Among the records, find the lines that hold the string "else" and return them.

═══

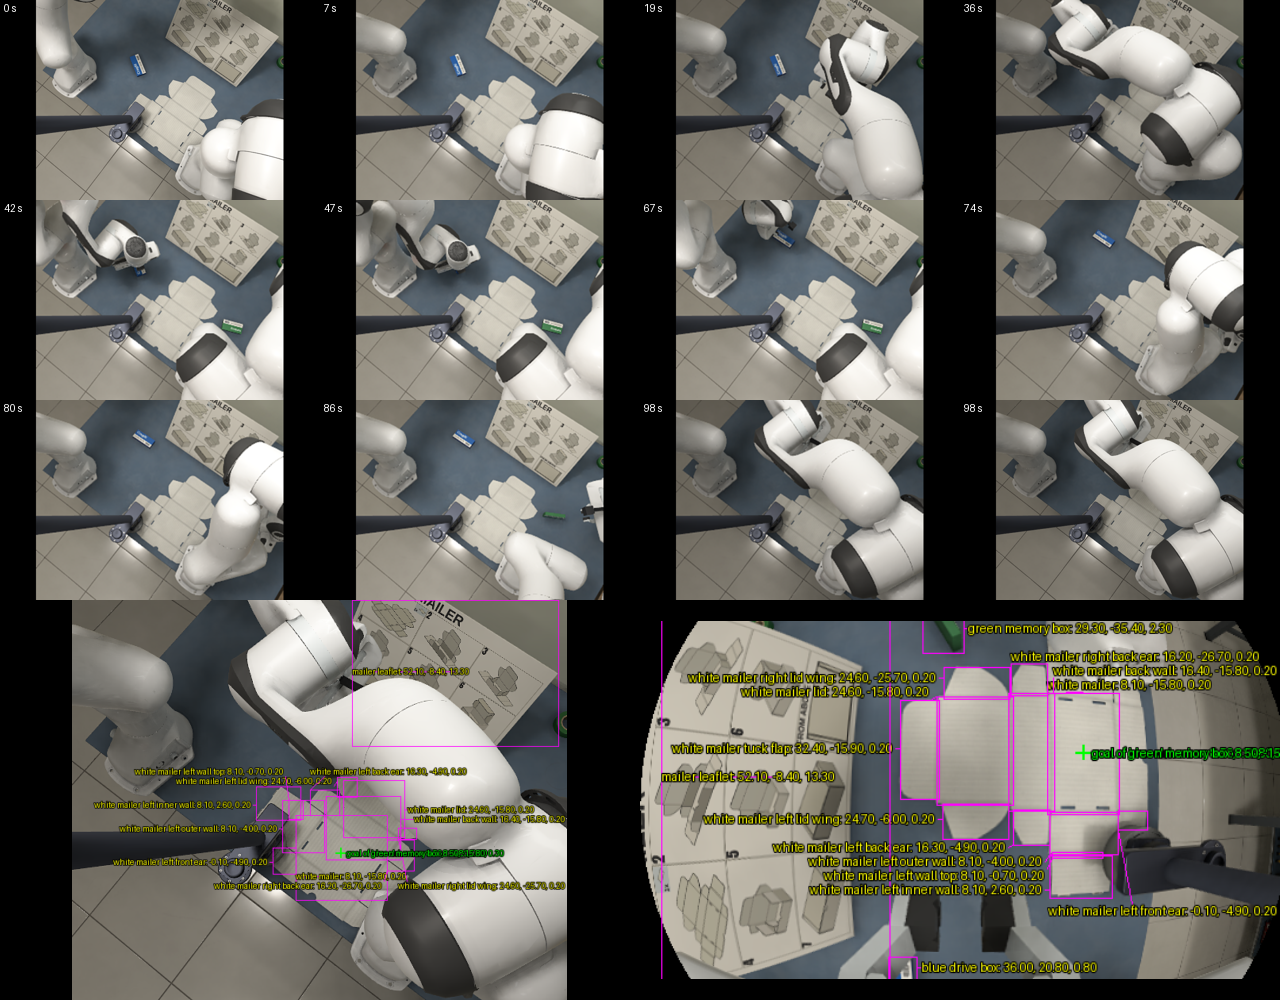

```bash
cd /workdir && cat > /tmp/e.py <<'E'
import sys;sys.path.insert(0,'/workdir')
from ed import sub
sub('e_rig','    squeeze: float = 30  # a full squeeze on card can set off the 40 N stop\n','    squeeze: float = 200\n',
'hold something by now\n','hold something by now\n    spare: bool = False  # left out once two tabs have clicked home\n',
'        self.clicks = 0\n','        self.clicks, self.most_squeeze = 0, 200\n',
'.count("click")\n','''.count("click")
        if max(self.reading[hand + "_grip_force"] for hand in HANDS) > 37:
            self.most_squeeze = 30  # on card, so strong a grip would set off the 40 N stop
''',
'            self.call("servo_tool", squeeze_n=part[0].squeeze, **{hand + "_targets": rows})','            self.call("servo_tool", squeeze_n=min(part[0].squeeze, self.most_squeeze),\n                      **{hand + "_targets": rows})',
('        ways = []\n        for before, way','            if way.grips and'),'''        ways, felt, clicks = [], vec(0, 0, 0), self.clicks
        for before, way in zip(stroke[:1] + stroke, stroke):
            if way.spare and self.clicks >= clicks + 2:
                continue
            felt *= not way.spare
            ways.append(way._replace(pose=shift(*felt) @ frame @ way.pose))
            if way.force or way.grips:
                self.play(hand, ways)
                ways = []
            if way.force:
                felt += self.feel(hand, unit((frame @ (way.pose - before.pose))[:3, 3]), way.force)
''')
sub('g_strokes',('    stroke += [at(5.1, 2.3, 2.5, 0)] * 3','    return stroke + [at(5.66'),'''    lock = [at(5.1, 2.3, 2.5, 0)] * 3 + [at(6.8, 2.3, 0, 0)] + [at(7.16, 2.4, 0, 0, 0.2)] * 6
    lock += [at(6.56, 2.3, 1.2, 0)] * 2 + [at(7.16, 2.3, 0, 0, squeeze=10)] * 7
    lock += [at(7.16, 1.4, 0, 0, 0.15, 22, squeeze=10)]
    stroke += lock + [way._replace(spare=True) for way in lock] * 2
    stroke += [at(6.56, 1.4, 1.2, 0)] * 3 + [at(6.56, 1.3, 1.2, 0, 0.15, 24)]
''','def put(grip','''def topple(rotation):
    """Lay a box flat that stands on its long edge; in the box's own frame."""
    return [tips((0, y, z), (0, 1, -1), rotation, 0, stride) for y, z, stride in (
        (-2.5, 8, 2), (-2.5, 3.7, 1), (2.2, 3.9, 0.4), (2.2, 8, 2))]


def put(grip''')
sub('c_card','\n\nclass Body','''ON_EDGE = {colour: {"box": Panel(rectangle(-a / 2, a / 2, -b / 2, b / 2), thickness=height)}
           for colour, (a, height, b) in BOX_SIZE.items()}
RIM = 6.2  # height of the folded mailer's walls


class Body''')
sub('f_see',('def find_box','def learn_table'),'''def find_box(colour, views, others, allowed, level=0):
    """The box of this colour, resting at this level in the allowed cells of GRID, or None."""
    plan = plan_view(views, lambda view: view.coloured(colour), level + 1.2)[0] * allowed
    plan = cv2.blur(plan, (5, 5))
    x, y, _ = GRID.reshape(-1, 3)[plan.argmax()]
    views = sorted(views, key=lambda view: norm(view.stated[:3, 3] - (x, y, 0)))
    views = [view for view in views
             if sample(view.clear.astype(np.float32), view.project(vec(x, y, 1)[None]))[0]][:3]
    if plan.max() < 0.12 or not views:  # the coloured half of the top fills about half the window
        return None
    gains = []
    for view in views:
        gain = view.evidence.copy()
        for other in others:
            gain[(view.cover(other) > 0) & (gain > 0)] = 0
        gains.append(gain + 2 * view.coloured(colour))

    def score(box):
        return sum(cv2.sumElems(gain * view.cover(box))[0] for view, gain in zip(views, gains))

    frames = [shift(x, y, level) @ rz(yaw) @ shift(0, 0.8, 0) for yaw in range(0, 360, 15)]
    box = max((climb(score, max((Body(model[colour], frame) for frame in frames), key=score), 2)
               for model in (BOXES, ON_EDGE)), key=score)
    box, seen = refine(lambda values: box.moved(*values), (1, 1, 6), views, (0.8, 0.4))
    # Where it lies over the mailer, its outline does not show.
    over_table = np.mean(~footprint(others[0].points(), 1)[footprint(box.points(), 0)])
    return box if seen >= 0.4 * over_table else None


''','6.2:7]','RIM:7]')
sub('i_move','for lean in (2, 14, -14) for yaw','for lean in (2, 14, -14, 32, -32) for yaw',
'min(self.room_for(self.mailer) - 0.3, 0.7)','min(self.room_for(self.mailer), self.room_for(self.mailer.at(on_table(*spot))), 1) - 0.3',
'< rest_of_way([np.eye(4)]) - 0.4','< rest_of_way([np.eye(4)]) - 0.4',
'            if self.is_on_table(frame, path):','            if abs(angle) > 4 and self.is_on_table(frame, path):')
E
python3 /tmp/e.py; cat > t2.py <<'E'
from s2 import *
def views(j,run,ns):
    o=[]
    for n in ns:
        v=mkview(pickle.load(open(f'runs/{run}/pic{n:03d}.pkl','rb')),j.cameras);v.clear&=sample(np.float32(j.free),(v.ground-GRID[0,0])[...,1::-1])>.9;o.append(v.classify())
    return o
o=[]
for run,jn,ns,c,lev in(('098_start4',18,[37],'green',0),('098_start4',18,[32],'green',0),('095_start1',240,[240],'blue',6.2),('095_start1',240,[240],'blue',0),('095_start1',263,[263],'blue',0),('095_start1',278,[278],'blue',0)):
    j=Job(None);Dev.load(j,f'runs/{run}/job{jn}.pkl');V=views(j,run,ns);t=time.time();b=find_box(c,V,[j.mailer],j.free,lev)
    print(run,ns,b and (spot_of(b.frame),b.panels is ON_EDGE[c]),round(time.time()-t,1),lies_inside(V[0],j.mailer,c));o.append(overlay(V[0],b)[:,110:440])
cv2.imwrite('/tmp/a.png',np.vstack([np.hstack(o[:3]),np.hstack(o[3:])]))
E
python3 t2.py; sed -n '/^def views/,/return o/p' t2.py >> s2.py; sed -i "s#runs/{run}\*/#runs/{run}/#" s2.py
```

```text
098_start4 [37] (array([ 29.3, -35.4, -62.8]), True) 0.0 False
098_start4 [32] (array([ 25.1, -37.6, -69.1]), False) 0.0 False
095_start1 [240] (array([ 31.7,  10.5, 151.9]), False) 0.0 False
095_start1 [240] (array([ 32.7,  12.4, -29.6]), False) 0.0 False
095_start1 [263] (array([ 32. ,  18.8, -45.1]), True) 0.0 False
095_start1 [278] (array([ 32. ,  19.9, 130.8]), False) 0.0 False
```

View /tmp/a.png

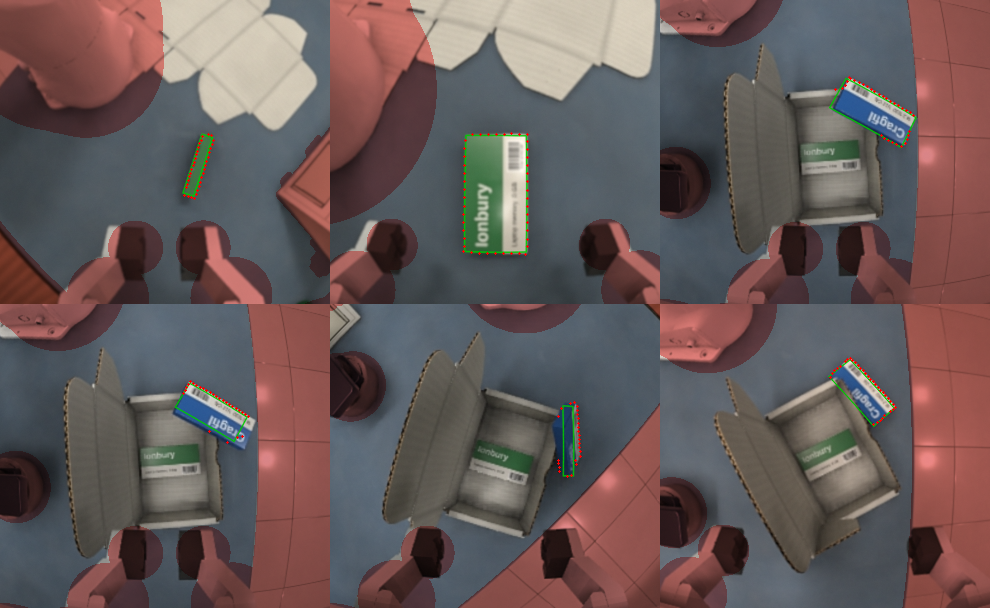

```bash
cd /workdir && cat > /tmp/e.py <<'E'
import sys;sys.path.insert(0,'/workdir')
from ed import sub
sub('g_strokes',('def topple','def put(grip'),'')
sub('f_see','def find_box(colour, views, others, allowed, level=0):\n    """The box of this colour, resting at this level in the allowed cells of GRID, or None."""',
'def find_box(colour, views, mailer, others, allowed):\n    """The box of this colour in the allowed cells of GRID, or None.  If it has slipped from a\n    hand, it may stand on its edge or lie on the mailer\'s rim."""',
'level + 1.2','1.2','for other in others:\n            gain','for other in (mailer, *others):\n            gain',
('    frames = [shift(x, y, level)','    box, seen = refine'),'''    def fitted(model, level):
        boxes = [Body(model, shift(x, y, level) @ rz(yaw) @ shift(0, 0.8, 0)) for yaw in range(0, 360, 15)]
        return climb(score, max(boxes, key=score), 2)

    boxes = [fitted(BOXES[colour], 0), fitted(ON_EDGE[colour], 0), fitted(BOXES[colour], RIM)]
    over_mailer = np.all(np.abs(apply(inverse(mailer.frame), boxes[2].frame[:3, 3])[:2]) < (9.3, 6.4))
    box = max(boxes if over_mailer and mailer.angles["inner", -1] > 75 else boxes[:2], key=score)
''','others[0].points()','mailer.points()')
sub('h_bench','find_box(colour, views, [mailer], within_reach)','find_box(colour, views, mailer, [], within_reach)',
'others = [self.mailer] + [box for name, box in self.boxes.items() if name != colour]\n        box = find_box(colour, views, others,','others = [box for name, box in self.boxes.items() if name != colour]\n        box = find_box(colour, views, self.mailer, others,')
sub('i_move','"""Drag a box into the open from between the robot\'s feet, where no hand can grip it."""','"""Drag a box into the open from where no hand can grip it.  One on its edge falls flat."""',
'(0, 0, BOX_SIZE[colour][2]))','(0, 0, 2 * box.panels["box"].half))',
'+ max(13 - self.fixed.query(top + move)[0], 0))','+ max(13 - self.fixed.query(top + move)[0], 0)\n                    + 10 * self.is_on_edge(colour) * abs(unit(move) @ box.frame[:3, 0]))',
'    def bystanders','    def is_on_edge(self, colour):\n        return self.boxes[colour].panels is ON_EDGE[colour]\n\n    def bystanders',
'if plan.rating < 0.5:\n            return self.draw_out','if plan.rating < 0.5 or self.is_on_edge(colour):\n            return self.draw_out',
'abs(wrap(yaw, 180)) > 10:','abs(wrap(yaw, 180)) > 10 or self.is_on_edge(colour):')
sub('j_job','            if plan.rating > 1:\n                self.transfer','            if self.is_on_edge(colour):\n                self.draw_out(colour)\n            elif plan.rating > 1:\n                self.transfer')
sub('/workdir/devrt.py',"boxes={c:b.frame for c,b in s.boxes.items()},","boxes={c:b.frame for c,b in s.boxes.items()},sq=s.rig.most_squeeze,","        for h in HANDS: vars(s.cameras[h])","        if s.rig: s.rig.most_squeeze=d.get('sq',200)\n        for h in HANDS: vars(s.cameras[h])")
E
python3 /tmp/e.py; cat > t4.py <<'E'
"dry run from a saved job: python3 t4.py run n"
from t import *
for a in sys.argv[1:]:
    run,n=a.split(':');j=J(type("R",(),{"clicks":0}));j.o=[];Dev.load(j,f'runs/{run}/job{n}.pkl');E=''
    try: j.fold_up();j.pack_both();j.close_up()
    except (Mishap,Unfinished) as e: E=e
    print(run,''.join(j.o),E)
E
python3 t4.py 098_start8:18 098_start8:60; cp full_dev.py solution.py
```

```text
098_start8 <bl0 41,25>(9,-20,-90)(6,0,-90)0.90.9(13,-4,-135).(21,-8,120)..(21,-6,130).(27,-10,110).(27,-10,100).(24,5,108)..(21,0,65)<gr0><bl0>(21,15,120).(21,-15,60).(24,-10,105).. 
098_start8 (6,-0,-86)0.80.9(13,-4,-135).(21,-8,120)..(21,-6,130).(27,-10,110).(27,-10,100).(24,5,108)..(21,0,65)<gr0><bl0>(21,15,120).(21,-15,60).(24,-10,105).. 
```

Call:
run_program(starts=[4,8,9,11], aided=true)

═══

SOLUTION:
    return box if seen >= 0.4 * over_table else None
    box = max(boxes if over_mailer and mailer.angles["inner", -1] > 75 else boxes[:2], key=score)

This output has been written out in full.